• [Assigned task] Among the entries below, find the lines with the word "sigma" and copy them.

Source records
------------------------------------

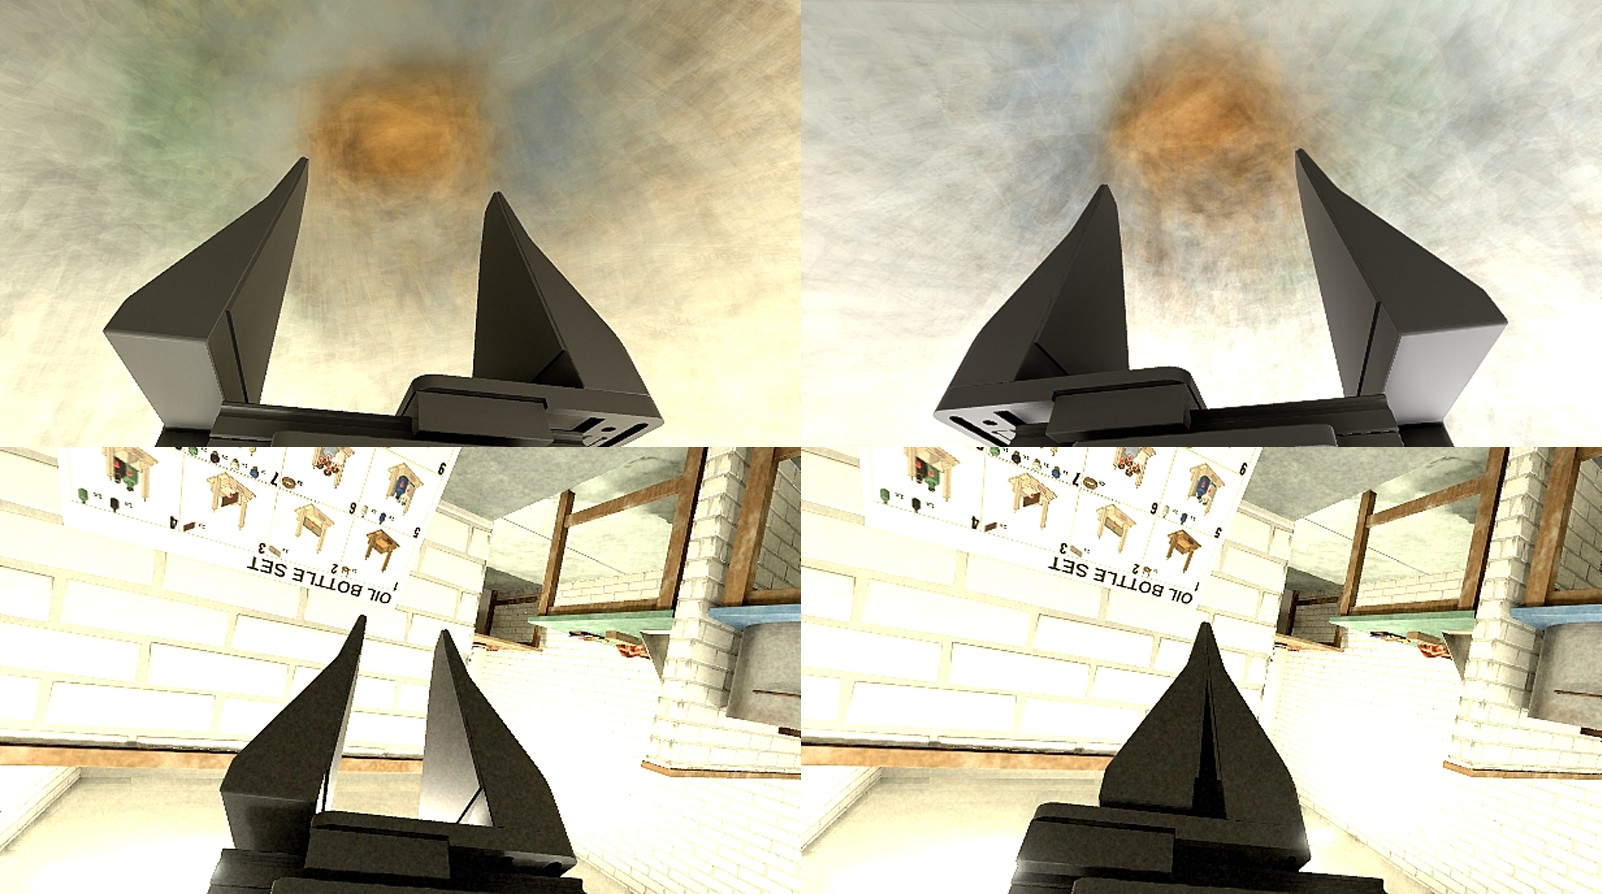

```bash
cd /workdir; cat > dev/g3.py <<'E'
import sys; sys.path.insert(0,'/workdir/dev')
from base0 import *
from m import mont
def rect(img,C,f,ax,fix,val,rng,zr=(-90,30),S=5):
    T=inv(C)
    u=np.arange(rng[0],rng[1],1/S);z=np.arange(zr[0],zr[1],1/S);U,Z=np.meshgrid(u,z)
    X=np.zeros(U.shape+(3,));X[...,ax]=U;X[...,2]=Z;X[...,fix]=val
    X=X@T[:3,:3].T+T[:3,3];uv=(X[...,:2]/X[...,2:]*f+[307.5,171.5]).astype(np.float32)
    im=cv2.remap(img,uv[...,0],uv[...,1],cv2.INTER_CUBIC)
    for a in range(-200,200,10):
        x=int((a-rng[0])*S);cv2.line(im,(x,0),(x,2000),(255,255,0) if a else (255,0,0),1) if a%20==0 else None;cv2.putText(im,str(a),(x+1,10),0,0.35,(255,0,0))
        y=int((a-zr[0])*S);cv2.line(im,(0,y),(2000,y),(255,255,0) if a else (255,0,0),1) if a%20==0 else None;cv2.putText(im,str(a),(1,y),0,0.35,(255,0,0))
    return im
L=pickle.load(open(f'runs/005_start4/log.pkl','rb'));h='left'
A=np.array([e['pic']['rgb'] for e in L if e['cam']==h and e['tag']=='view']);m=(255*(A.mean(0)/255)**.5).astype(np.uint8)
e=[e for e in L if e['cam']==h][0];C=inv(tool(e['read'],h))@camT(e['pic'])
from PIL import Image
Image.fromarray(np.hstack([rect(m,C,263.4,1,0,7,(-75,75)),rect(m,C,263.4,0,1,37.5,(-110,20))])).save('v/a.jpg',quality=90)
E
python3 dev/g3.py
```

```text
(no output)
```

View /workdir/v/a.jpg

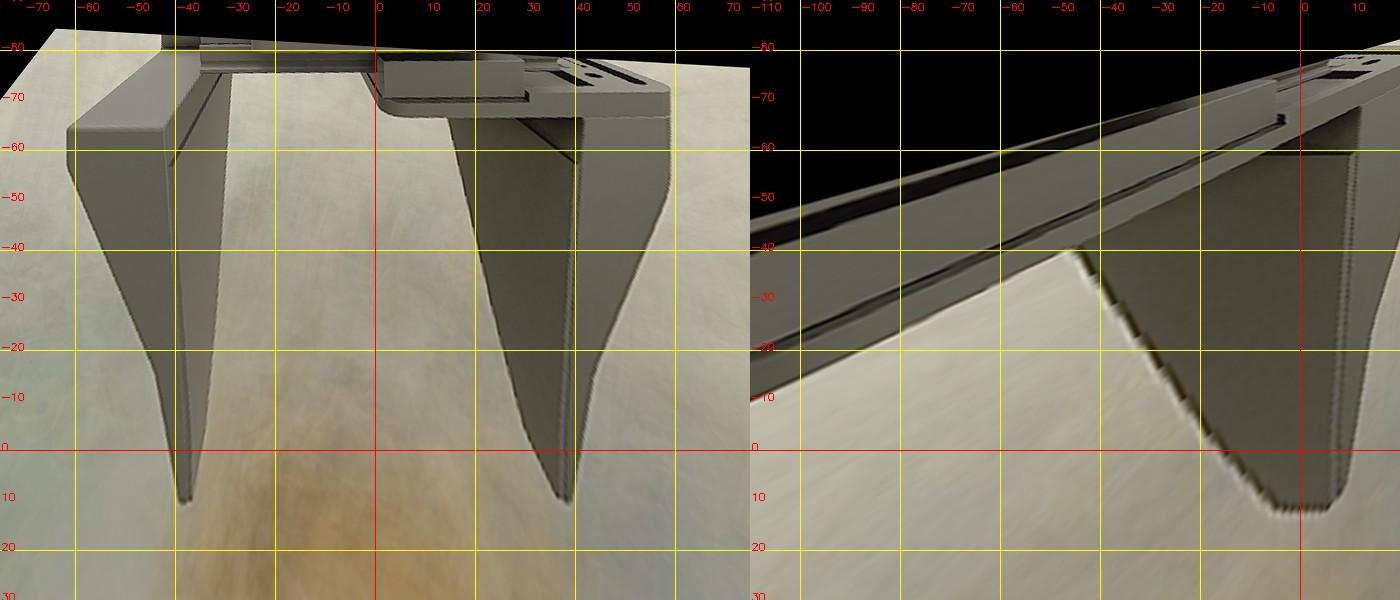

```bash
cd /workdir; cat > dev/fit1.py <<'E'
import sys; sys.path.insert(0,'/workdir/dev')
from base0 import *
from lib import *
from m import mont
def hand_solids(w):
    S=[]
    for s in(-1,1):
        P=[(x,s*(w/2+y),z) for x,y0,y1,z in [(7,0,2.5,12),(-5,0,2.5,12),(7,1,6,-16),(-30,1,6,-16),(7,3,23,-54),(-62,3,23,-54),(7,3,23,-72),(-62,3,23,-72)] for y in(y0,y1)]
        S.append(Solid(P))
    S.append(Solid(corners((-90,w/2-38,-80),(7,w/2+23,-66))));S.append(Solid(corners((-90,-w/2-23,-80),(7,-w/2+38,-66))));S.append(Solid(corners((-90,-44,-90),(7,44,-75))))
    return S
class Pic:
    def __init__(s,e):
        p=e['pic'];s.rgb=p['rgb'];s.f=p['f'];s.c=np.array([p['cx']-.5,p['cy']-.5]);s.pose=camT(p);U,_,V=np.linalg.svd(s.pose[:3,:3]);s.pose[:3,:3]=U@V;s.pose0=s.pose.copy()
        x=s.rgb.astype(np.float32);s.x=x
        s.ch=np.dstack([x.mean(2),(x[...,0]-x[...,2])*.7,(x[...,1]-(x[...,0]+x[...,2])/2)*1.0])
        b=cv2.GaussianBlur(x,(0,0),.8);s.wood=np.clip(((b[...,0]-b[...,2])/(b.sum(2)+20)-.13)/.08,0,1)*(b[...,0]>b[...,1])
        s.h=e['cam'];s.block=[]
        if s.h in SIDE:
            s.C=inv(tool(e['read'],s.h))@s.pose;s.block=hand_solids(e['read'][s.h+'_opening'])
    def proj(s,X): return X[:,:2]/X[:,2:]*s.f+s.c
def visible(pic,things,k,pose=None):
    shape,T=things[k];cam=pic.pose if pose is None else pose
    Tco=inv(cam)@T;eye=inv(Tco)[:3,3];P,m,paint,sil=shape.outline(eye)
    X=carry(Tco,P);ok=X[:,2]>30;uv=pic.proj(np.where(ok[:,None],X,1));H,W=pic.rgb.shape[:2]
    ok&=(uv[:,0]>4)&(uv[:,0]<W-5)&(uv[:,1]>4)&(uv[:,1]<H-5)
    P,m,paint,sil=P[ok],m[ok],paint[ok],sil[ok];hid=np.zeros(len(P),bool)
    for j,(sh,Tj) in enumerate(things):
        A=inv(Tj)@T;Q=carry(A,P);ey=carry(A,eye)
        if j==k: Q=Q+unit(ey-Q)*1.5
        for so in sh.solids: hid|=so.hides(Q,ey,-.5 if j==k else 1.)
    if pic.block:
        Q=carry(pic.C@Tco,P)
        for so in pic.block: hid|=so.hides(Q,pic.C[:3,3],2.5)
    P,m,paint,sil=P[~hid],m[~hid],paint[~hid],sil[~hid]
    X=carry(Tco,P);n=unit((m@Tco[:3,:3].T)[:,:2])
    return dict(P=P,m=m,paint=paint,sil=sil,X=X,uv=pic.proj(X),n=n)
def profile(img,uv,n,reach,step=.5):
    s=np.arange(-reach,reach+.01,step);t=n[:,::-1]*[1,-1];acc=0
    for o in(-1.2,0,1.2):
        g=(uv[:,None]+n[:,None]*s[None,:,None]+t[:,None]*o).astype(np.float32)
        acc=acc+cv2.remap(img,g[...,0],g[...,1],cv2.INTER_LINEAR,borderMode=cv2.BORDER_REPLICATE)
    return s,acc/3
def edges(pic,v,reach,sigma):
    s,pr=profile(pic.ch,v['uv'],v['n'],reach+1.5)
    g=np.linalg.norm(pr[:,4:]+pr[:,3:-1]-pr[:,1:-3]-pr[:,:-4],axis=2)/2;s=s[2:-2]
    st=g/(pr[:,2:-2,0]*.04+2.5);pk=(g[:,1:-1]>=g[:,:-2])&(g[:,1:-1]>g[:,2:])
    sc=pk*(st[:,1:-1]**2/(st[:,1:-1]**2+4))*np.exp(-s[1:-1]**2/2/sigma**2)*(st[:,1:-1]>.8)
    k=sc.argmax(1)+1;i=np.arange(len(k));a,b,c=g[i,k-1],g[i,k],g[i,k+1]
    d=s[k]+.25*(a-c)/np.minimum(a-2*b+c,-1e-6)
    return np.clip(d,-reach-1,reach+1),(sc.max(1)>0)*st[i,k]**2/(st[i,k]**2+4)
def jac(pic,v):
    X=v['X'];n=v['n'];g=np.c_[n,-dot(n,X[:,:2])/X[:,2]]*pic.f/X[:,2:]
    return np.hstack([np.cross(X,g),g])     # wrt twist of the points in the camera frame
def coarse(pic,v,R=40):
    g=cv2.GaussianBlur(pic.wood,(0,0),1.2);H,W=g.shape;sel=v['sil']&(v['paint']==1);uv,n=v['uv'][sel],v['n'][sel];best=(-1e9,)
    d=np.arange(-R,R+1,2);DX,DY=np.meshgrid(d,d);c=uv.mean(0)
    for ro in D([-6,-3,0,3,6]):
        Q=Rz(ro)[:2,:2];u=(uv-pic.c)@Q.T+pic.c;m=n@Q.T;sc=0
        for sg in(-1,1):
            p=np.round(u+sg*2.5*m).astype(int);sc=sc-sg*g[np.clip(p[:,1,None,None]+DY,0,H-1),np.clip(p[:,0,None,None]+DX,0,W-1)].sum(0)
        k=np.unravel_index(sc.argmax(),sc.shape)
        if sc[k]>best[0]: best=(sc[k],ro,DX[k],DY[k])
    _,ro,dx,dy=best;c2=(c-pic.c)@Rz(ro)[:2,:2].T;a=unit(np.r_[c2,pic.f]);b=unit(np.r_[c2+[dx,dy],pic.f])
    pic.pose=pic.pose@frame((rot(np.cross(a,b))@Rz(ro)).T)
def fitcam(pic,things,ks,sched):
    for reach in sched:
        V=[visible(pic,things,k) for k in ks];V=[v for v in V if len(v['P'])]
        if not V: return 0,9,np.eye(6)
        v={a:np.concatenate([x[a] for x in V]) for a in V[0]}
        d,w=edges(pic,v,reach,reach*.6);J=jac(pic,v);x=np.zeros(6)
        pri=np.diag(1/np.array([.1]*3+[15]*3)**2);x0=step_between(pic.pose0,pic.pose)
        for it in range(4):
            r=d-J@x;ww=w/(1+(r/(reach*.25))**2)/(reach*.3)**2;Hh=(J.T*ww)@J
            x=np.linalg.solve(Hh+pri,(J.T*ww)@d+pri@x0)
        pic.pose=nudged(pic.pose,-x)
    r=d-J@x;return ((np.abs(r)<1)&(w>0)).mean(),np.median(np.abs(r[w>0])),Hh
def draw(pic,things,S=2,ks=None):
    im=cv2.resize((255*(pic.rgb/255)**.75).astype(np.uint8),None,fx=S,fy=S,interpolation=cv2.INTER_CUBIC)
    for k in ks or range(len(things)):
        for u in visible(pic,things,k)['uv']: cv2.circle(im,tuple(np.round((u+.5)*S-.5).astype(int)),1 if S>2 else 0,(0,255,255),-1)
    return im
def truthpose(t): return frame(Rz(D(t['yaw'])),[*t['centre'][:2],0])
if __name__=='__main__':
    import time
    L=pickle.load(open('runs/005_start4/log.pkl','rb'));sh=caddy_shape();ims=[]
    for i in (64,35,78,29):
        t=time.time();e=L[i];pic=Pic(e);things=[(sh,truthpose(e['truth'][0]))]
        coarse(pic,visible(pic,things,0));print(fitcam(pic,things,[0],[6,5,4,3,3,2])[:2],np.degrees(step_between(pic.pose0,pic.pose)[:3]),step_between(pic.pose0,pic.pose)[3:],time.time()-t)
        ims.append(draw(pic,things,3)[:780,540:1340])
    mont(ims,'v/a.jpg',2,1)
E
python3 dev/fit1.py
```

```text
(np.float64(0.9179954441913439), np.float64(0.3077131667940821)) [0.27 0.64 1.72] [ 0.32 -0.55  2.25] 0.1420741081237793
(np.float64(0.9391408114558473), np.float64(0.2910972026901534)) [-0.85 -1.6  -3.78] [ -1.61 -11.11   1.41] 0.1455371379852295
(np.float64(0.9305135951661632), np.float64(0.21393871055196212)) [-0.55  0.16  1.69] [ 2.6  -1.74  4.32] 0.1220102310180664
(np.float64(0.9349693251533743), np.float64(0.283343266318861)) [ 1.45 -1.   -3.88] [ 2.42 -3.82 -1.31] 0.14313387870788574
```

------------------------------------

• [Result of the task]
def edges(pic,v,reach,sigma):
    sc=pk*(st[:,1:-1]**2/(st[:,1:-1]**2+4))*np.exp(-s[1:-1]**2/2/sigma**2)*(st[:,1:-1]>.8)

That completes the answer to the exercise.